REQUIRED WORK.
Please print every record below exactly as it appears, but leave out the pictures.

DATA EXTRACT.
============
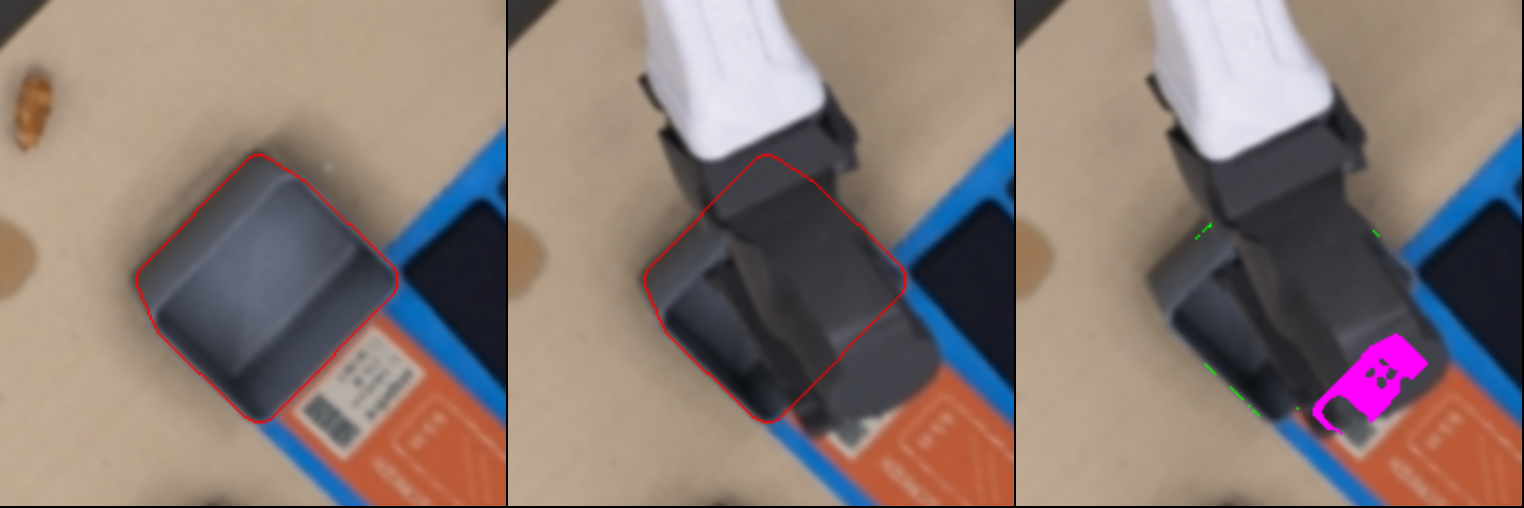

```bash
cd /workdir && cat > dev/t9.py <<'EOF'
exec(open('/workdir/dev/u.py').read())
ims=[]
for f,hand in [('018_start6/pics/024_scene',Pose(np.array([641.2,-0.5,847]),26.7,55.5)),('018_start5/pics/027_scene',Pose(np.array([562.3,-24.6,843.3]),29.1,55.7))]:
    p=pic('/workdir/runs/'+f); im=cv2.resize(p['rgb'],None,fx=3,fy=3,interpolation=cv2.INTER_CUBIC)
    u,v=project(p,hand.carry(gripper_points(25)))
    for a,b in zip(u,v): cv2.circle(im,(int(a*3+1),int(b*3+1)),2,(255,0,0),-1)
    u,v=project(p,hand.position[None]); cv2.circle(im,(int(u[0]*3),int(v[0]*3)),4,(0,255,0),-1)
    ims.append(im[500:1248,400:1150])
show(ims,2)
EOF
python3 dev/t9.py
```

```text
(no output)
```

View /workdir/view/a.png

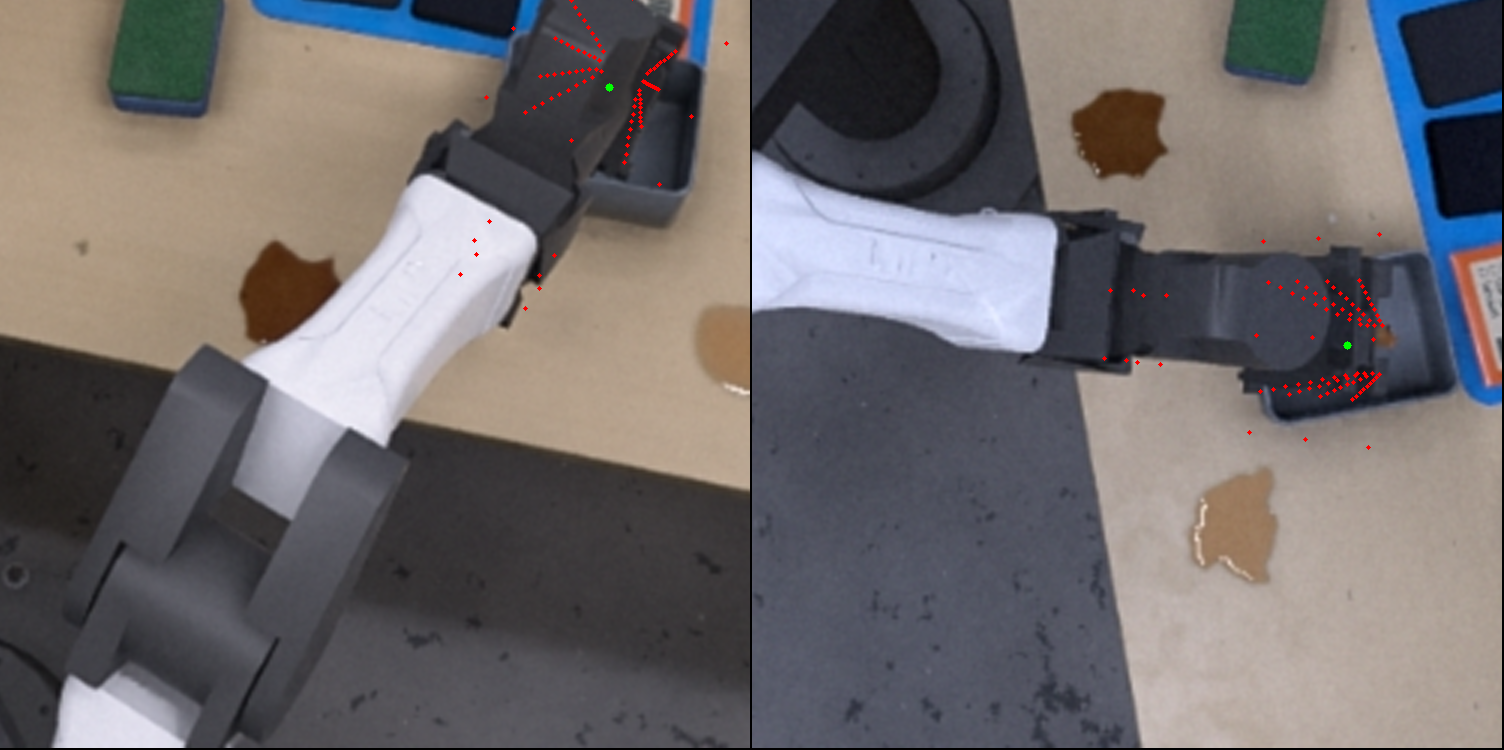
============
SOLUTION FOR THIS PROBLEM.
```bash
cd /workdir && cat > dev/t9.py <<'EOF'
exec(open('/workdir/dev/u.py').read())
ims=[]
for f,hand in [('018_start6/pics/024_scene',Pose(np.array([641.2,-0.5,847]),26.7,55.5)),('018_start5/pics/027_scene',Pose(np.array([562.3,-24.6,843.3]),29.1,55.7))]:
    p=pic('/workdir/runs/'+f); im=cv2.resize(p['rgb'],None,fx=3,fy=3,interpolation=cv2.INTER_CUBIC)
    u,v=project(p,hand.carry(gripper_points(25)))
    for a,b in zip(u,v): cv2.circle(im,(int(a*3+1),int(b*3+1)),2,(255,0,0),-1)
    u,v=project(p,hand.position[None]); cv2.circle(im,(int(u[0]*3),int(v[0]*3)),4,(0,255,0),-1)
    ims.append(im[500:1248,400:1150])
show(ims,2)
EOF
python3 dev/t9.py
```

```text
(no output)
```

View /workdir/view/a.png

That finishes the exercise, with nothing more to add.